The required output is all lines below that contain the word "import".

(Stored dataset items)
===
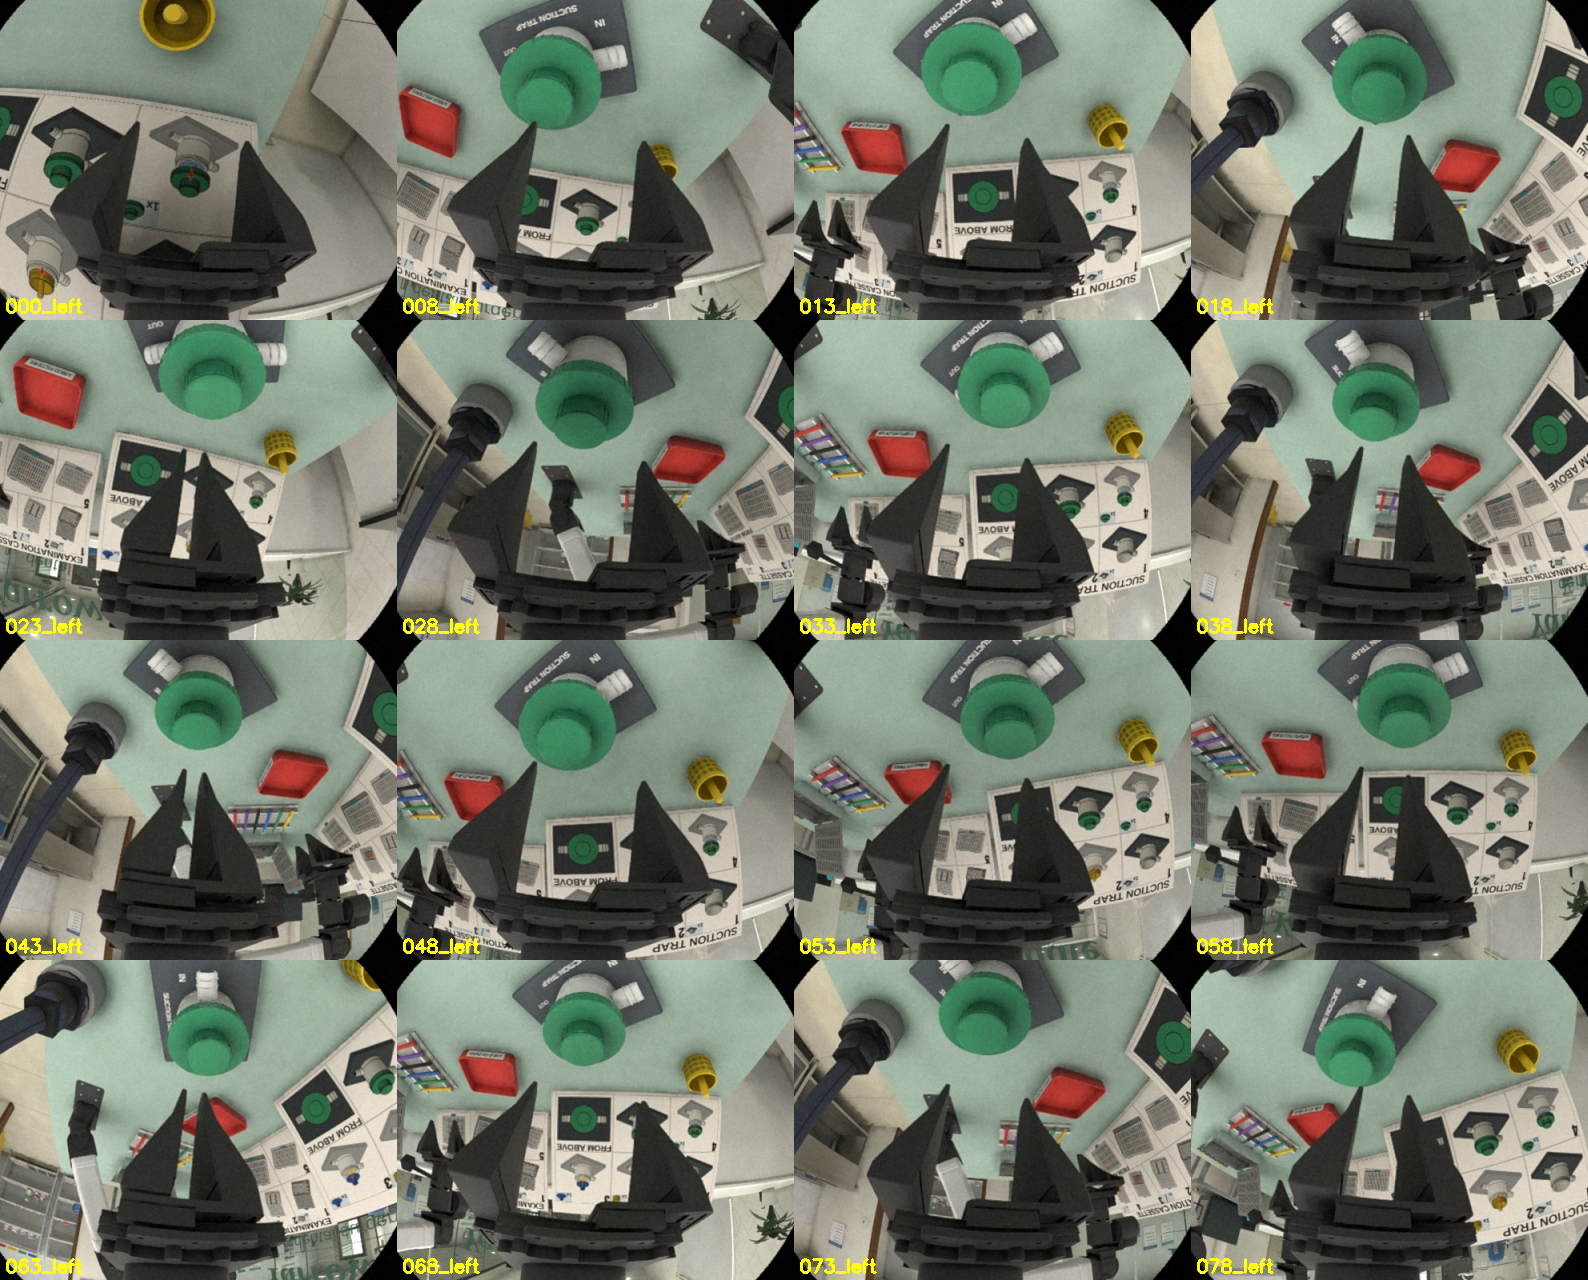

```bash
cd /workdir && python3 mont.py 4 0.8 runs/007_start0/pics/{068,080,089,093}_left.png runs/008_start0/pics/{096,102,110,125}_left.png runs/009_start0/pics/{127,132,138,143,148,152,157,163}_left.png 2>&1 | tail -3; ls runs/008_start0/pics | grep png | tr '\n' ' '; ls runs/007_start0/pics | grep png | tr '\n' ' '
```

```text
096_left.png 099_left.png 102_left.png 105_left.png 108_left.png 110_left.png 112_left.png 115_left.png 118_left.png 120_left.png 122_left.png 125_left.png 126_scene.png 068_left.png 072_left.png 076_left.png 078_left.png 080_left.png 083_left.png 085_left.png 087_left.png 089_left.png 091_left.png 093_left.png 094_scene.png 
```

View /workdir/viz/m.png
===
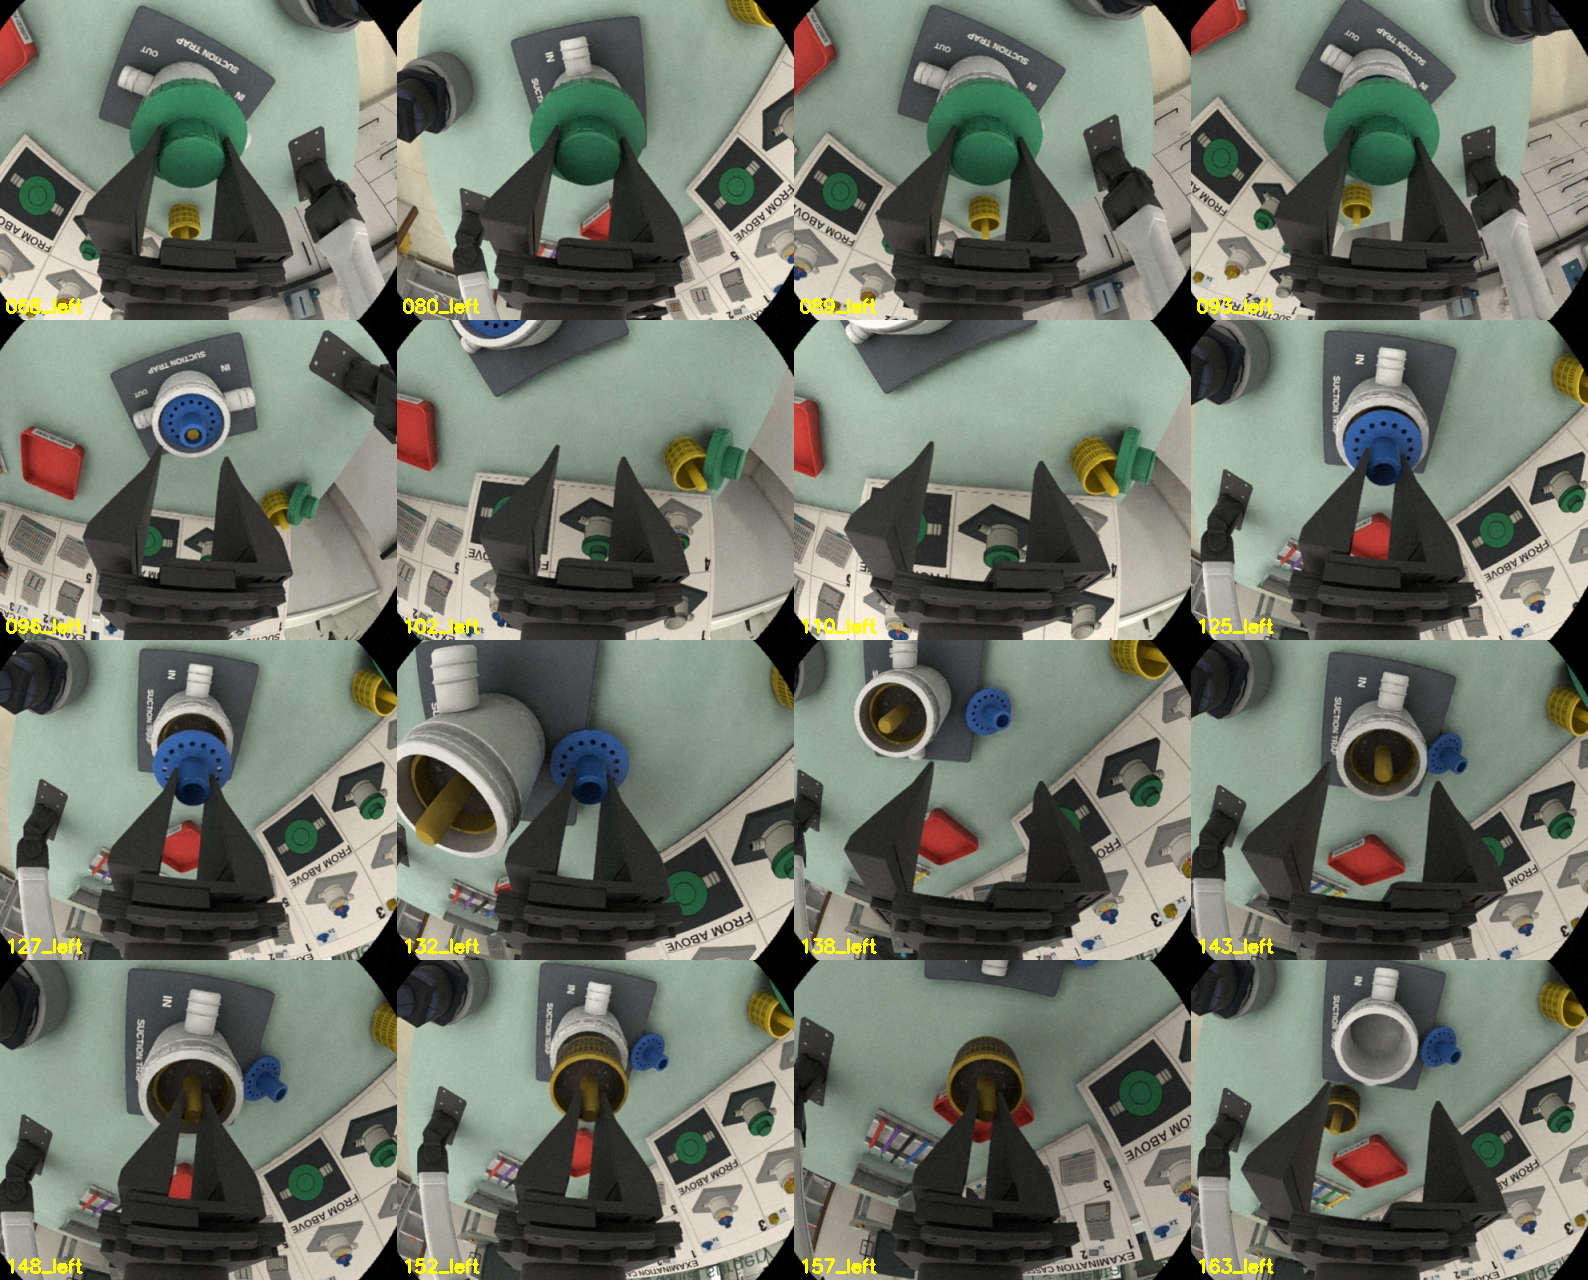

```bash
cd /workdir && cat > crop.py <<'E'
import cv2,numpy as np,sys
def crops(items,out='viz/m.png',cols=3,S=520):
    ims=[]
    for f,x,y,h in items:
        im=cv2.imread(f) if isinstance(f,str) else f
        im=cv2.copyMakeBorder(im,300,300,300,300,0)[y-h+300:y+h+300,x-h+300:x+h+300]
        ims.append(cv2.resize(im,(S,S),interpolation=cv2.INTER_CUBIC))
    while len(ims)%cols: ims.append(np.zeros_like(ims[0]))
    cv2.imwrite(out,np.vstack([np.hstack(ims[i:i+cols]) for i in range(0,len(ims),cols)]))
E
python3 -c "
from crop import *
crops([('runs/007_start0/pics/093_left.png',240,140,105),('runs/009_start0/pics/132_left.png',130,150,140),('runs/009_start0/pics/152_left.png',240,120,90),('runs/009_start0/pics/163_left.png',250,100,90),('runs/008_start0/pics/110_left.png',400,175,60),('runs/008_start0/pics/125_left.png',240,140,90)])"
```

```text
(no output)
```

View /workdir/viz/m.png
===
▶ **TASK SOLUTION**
import cv2,numpy as np,sys
from crop import *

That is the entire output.